Winbot weighs about two pounds and runs on electricity with a back-up battery -- in case the power cord gets unplugged, or the power goes out during use. The unit comes with a special cleaner and two cleaning pads that attach to the front and back of the undercarriage. The larger, front pad is sprayed with the cleaner, while the smaller back pad dries the glass as the bot moves over the window.

For our test, we smudged two 12' X 4' windows (previously sparkling clean) with water, dirt, vacuum dust and hand lotion.  Then, following instructions, placed the unit onto the window with the switch under the handle turned to the on position. The unit made loud humming sound as we held it to the window, 4 inches from the lower corner. When the indicator light turned blue the humming stopped and we were able to let go. The bot was security attached to the window using suction.

Next step -- press the start button. The Winbot immediatly turned and went to work, up, down and across the window in a controlled pattern that almost seemed like it knew where the dirt was.  When it missed a dirty area or left streaks, it  actually circled back up, down and across and cleaned the areas in question.

It took about 10 minutes to clean one glass panel.  When finished, the bot moved back to it's original position and made an audio alert to let us know it was time to release the suction and remove the unit from the window.  Overall, Winbot did a good job of cleaning. So yes, it works.  But you have to work too.

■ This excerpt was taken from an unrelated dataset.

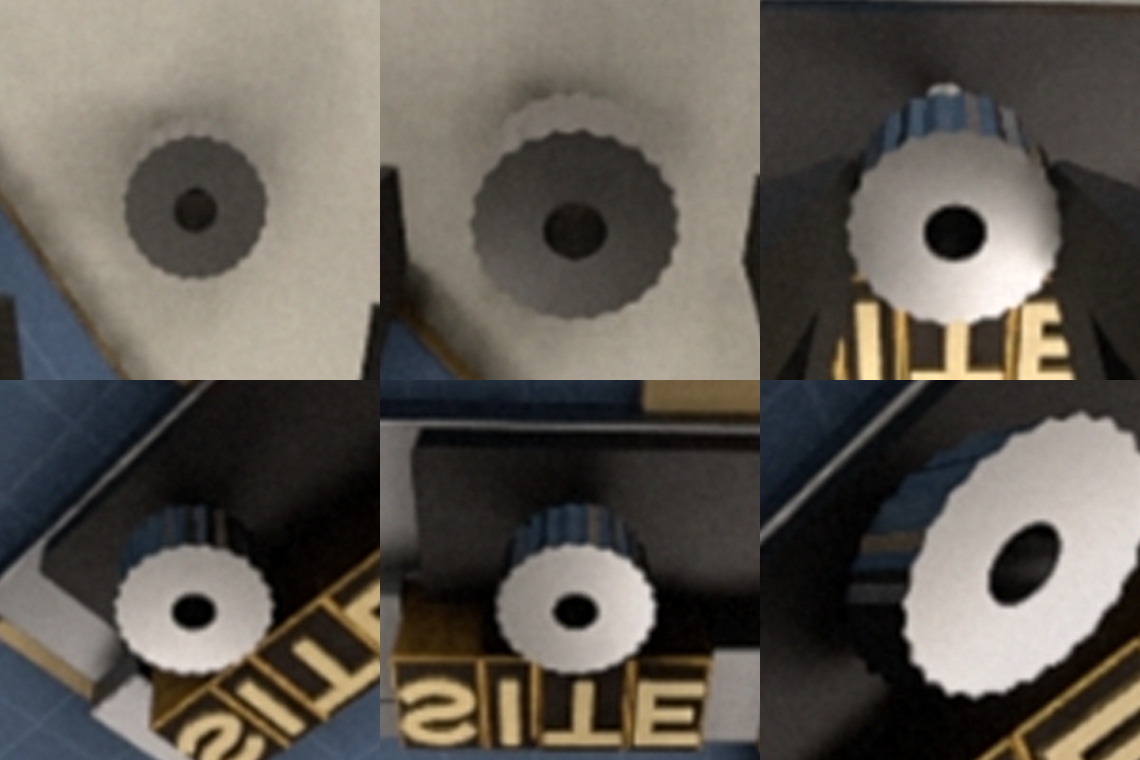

As our partners at Consumer Reports pointed out during their tests- it not a matter of set it and forget it.  You must spray the pad, move the bot from one window to the next, and be there when the Winbot stops to detach it from the window. You need to be in the vicinity in case it becomes necessary to interrupt the process for some reason.  We also found you'll likely need to wipe away residual water that's left behind when you take it off the window.
 
The instructions make it clear that the Winbot is not intended to replace heavy duty or first time cleaning- only maintenance.  That means you'll need to do an initial cleaning first the low-tech way.  Some people report streaking with the Winbot, but we did not have that experience. Winbot is not designed for small windows. And where height is concerned, you can only use the unit on windows the unit can easily clean without straining the attached power cord. The Winbot is not designed to be used with regular household power cords but the company does sell its own power cords designed specifically for the unit.